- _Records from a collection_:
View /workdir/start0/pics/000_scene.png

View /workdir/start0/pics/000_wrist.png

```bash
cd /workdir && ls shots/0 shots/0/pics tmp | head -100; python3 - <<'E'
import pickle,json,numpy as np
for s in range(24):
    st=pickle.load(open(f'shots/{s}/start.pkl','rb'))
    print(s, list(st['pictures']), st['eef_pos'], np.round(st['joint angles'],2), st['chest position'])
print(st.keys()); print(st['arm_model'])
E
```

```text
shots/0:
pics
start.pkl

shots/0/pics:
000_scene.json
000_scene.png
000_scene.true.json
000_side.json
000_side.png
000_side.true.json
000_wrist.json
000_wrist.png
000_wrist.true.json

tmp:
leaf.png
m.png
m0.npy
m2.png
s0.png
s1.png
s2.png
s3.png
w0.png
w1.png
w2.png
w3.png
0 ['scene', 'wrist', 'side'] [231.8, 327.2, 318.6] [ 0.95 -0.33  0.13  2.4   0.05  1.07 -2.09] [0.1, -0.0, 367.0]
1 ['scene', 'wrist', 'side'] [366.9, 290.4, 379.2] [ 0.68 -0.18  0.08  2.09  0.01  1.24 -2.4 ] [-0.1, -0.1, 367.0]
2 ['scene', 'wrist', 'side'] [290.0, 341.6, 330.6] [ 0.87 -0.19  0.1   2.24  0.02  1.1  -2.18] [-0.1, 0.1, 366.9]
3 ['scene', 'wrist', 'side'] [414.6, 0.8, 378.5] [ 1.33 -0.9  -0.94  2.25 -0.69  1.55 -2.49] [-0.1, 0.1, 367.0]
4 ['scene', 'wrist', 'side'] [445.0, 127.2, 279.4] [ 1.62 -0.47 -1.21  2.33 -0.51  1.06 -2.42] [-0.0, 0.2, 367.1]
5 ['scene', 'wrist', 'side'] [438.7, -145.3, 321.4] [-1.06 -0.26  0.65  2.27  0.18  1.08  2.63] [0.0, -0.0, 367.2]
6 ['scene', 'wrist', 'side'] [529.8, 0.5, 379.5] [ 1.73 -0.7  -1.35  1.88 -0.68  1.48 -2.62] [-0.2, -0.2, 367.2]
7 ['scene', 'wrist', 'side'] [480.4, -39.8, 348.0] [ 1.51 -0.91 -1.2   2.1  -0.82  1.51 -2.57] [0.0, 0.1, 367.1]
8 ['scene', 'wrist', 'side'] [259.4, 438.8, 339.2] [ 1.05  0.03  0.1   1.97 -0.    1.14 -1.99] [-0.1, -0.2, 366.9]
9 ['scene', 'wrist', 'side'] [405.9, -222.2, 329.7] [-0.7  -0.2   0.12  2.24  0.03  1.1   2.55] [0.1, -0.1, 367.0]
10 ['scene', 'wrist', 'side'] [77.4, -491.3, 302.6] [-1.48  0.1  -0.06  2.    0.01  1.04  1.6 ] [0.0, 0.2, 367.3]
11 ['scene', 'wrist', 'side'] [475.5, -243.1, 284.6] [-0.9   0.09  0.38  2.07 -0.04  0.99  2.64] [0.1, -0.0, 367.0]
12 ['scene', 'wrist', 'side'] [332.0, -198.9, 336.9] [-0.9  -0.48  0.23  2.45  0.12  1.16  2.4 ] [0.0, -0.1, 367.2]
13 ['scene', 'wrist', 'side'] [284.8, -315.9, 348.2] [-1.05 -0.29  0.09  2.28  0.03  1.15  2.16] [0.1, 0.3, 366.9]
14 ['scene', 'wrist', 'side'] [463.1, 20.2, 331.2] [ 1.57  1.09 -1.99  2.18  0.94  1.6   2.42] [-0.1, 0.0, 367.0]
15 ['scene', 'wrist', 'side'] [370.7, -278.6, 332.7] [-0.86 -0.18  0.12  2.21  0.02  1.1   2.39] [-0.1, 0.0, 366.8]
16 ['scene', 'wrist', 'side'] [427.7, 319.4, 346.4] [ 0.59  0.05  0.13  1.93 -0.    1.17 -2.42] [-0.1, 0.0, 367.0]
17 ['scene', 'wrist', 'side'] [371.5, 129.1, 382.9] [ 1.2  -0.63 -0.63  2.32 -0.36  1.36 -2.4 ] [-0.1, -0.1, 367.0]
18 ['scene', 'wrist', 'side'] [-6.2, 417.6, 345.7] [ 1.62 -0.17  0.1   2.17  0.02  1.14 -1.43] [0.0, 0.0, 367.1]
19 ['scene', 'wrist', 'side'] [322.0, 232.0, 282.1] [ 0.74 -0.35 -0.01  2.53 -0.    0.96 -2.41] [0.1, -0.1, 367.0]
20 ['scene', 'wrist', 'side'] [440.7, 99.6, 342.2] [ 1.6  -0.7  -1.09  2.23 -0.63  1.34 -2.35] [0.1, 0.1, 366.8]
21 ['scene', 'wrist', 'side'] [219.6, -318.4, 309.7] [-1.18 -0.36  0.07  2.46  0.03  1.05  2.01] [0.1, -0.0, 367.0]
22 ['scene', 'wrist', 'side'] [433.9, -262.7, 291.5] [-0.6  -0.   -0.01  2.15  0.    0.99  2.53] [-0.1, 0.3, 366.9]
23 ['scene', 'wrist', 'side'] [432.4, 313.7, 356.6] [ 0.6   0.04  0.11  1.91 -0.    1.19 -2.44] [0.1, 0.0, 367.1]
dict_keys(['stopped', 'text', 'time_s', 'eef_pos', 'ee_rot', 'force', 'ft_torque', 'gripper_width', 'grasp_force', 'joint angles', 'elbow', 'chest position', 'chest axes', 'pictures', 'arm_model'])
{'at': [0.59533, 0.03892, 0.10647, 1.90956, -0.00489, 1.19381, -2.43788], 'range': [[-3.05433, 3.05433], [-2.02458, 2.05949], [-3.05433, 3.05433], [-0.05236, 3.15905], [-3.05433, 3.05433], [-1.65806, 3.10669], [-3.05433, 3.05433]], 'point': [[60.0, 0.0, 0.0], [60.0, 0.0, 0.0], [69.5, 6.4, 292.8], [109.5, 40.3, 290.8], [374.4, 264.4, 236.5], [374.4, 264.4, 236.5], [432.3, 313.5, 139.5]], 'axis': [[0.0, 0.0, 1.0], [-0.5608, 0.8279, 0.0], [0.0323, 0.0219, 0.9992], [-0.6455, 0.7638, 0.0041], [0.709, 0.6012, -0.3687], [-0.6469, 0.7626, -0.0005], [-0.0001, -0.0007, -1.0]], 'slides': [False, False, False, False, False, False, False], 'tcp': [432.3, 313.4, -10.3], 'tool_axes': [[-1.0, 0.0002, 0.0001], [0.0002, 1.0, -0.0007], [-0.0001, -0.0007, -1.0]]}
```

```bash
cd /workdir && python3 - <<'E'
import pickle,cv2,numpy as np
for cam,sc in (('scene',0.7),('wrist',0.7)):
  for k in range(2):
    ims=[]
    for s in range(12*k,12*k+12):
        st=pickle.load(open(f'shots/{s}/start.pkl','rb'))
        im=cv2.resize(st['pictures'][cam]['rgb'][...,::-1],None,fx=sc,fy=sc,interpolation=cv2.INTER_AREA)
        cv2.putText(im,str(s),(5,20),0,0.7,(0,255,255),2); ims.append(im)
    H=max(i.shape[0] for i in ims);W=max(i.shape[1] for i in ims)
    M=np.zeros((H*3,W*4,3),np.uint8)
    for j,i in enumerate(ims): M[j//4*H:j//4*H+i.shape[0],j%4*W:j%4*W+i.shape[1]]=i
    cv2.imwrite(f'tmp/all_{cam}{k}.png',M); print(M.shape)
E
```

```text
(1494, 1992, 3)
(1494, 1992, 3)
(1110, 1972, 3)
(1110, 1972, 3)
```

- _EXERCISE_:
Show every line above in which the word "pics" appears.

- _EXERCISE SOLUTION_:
View /workdir/start0/pics/000_scene.png
View /workdir/start0/pics/000_wrist.png
cd /workdir && ls shots/0 shots/0/pics tmp | head -100; python3 - <<'E'
pics
shots/0/pics:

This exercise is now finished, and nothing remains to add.